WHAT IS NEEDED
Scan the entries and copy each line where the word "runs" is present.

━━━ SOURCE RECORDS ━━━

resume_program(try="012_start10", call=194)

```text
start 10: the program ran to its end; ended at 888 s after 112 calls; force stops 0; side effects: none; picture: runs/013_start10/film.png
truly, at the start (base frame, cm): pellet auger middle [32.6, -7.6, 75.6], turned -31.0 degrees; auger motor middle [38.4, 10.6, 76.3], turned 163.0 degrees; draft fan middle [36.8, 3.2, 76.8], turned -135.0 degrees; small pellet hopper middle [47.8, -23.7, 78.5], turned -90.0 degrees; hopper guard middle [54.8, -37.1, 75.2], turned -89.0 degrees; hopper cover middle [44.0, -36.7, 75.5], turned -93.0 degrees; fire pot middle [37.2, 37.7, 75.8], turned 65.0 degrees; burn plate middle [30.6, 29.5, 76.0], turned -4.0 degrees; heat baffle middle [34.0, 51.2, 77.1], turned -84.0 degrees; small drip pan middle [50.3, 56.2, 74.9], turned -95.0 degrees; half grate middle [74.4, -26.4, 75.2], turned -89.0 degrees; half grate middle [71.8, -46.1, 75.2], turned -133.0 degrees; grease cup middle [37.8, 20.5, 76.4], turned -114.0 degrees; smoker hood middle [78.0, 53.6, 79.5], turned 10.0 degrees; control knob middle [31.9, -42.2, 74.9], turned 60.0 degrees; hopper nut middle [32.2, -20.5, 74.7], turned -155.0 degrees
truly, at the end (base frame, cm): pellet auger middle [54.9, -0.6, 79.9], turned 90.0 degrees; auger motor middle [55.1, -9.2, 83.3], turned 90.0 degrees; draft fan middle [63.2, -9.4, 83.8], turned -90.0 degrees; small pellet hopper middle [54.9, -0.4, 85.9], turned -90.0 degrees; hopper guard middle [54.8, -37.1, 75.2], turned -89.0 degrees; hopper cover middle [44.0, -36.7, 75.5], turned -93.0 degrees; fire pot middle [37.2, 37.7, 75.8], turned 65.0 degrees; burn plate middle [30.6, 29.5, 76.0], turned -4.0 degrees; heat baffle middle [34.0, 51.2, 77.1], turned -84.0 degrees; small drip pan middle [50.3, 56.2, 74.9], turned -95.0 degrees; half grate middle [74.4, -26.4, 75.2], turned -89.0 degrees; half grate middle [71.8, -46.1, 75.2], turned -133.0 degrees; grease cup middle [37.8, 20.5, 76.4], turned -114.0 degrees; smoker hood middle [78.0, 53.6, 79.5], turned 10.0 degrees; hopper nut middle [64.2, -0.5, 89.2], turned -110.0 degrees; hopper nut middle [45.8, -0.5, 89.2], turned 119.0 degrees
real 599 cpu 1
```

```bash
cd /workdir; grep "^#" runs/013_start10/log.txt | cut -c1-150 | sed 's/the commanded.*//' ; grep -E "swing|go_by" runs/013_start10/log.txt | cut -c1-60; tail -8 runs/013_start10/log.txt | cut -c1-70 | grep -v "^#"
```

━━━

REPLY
start 10: the program ran to its end; ended at 888 s after 112 calls; force stops 0; side effects: none; picture: runs/013_start10/film.png
cd /workdir; grep "^#" runs/013_start10/log.txt | cut -c1-150 | sed 's/the commanded.*//' ; grep -E "swing|go_by" runs/013_start10/log.txt | cut -c1-60; tail -8 runs/013_start10/log.txt | cut -c1-70 | grep -v "^#"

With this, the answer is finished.